5 décembre : cet après-midi, Talandier et Lepoutre sont tenus à l’écart du chantier, comme des gamins à qui on aurait ordonné d’aller jouer dehors.
Dans leur dos, la maison tremble, toutes fenêtres ouvertes. Un camion stationné dans la rue déverse des tonnes de béton liquide à l’étage. L’énorme tuyau penché au-dessus du toit, tel une girafe cherchant à atteindre les feuilles du vieux chêne.

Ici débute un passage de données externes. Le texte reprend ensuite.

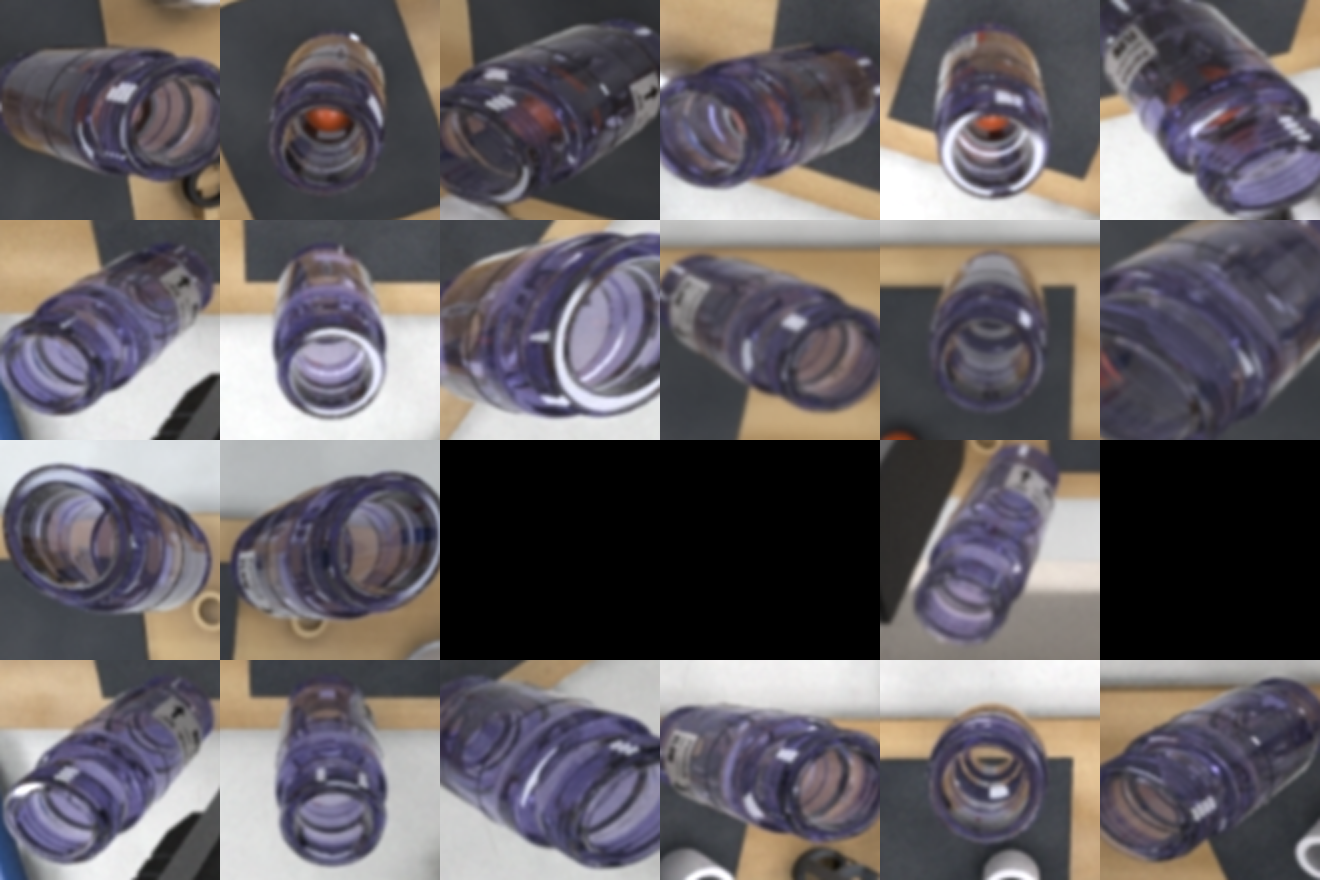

Le froid monte par le sol. L’humidité commence à se faire sentir à travers le pantalon, au niveau des chevilles et des genoux. On finira demain. La saison s’étire, mais on sait malgré tout que ce sera bientôt fini pour nous ici. Il est temps de laisser la terre se reposer et que le jardin, drapé de mystère, abrite enfin les oiseaux de la nuit. Talandier et Lepoutre sont les derniers à quitter le chantier. Ils traversent la maison de part en part. Dans la rue, quelques passants rentrent chez eux après leur travail. En sortant de ma voiture, je vois deux lumières qui dansent derrière l’une des fenêtres de la maison en chantier. Des feuilles du chêne qui se seraient détachées, portées par le courant d’air ? L’esprit du lieu agitant ses lanternes ? Mon vague à l’âme en miroir ? Rien de tout cela. Il s’agit de Lepoutre et Talandier avec leurs lampes frontales qui s’amusent à laisser les empreintes de leurs mains dans la dalle fraîche.